- DVD cover
- Directed by: Caytha Jentis
- Written by: Caytha Jentis
- Produced by: Caytha Jentis; Michael Billy;
- Starring: Jon Prescott; Ian Novick; Margaret Anne Florence;
- Cinematography: Benjamin Wolf
- Edited by: Verne Mattson
- Music by: Kenneth Lampl
- Production company: Fox Meadow Films
- Release date: April 8, 2011 (Philadelphia);
- Running time: 90 minutes
- Country: United States
- Language: English

= The One (2011 film) =

2011 American romantic comedy film directed by Caytha Jentis

The One is a 2011 American romantic comedy film produced, written and directed by Caytha Jentis, in her directorial debut. It stars Jon Prescott, Ian Novick and Margaret Anne Florence. The film premiered at the Philadelphia CineFest on April 8, 2011, and was also screened at the Frameline Film Festival in June 2011, and at the Philadelphia QFest, in July 2011. It had a limited theatrical release on October 7, 2011. Fox Meadow Films, owned by Jentis, produced the feature film. Jentis said she wrote the screenplay "after spending several nights with friends discussing true love", and it was the fastest script she had ever written.

==Plot==
Daniel and Tommy met in college and played lacrosse together, and Tommy has been crushing on Daniel ever since. The film opens with Tommy, who has since come out, and Daniel unexpectedly meeting one another in a bar and reminiscing over their college years. They end up sleeping together after leaving the bar, and the next morning, Daniel announces he is engaged to Jen. Even though he has feelings for Tommy, he is determined to bury those urges and go ahead with the wedding. Later, when Tommy runs into Daniel and Jen at the gym, Daniel reluctantly introduces Tommy to Jen, and they hit it off.

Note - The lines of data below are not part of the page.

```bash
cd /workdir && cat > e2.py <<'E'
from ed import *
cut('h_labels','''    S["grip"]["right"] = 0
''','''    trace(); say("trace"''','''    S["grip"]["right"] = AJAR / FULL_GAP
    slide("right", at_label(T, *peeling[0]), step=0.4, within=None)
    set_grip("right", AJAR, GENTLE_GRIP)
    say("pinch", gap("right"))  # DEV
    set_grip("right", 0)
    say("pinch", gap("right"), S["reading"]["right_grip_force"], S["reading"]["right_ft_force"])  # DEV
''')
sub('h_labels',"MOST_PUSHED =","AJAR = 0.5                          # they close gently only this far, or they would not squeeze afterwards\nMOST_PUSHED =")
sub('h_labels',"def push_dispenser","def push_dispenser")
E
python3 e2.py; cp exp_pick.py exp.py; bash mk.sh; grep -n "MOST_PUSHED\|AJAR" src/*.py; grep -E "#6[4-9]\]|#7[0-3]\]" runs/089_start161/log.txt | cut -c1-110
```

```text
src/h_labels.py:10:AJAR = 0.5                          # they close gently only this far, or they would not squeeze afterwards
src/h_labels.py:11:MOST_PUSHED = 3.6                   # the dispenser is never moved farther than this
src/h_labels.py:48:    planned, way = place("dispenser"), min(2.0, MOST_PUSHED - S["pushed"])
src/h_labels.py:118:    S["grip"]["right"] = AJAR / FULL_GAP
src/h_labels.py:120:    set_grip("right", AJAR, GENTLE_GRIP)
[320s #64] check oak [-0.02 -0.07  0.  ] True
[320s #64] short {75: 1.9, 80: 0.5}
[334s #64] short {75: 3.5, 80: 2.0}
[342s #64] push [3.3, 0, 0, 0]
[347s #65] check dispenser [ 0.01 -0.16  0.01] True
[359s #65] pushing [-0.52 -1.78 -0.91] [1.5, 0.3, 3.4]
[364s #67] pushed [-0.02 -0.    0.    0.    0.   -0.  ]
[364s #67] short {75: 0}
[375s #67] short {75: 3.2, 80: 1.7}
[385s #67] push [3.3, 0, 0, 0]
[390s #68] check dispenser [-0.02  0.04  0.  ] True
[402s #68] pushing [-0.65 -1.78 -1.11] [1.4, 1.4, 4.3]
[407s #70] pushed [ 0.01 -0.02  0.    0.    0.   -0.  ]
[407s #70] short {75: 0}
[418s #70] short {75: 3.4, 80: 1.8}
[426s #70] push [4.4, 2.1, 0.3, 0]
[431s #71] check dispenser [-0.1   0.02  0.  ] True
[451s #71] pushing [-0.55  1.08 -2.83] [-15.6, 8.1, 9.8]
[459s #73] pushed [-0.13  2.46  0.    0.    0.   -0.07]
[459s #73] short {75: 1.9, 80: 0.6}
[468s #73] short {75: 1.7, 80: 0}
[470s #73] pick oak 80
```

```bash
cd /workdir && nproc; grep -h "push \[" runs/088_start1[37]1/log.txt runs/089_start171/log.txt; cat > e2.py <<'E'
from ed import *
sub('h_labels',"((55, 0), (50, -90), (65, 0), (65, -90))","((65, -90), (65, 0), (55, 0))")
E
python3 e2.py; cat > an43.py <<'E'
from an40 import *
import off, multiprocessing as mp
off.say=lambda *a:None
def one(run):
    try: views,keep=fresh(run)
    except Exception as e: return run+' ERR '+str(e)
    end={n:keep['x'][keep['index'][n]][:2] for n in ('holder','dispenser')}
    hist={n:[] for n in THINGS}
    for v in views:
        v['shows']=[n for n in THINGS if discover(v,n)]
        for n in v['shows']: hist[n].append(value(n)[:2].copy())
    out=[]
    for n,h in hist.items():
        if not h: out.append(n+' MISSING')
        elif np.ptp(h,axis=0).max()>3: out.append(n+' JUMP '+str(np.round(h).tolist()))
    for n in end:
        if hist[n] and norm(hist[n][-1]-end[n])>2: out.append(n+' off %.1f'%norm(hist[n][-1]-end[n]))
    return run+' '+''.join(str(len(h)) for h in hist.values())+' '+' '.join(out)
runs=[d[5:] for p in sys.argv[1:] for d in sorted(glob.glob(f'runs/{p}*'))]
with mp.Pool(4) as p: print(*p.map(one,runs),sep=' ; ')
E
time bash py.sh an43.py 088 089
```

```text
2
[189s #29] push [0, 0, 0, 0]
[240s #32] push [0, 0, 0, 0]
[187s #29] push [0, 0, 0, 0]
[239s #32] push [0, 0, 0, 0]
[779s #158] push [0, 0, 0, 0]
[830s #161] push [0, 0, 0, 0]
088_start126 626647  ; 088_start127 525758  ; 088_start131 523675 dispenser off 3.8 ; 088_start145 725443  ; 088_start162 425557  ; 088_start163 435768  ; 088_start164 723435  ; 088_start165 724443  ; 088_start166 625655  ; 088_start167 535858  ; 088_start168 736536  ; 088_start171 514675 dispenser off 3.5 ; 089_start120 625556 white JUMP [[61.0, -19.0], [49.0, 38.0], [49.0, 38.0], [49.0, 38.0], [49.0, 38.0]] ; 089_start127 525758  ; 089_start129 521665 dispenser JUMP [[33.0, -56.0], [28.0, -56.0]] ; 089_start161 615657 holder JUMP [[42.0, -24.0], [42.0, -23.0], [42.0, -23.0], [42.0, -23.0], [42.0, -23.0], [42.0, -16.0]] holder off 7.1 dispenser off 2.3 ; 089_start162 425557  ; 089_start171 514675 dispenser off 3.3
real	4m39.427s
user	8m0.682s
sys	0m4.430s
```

Tommy then schemes to get Daniel alone by inviting him to a reunion of college alumni, but when he arrives, Daniel discovers it was a ruse, and instead, it is an intimate country getaway with just the two of them. The pair are falling deeper in love, but Daniel also loves Jen, so he has to make a choice and decide who will be 'the one'.

==Cast==
- Jon Prescott as Daniel
- Ian Novick as Tommy
- Margaret Anne Florence as Jen
- David Albiero as Toby
- Collin Biddle as Dr. Wilson
- Michael Billy as Stephen

==Release==
The film premiered at the Philadelphia CineFest on April 8, 2011, and then was screened at the San Francisco International LGBT Film Festival on June 25, 2011. It then moved on to the Philadelphia QFest on July 10, 2011, and had a limited theatrical release on October 7, 2011. It was released on DVD and VOD on October 18, 2011, and then started airing on streaming services on November 28, 2016.

==Critical reception==
The Gay City News said in their review the film is likeable, despite "being a bit one-note". They said director Caytha Jentis shows "promise here...by making fine points about masculinity and identity before delivering a nice appropriate ending". In conclusion, they said Novick's performance is "particularly ingratiating", while Prescott was "too stiffly and always looked uncomfortable". David DeWitt wrote in The New York Times there is no chemistry that develops between the actors; "they’re just two guys speaking and pausing with grossly melodramatic weight". He was especially displeased with Prescott, saying he only "offers a face screwed up with discomfort in scene after scene after scene". DeWitt also said the ending of the film was "flatly rendered" as well. Raymond Murray from QFest praised the movie as a "refreshingly funny story with witty dialogue and believable characters".

Gay Celluloid also criticized Prescott's performance saying it was "too forced and somewhat stiff" that "renders the chemistry between him and Novick...all too one-sided". Their review had kind words for Margaret Anne Florence as being a "pure joy throughout", and for Jentis too, saying she "realistically illustrated the love that one man holds for two people of differing sexuality and that of its heart-rendering consequences". The Advocate wrote in their blurb for the DVD, that Jentis's film was "sweet and sturdy and refreshingly full of surprises".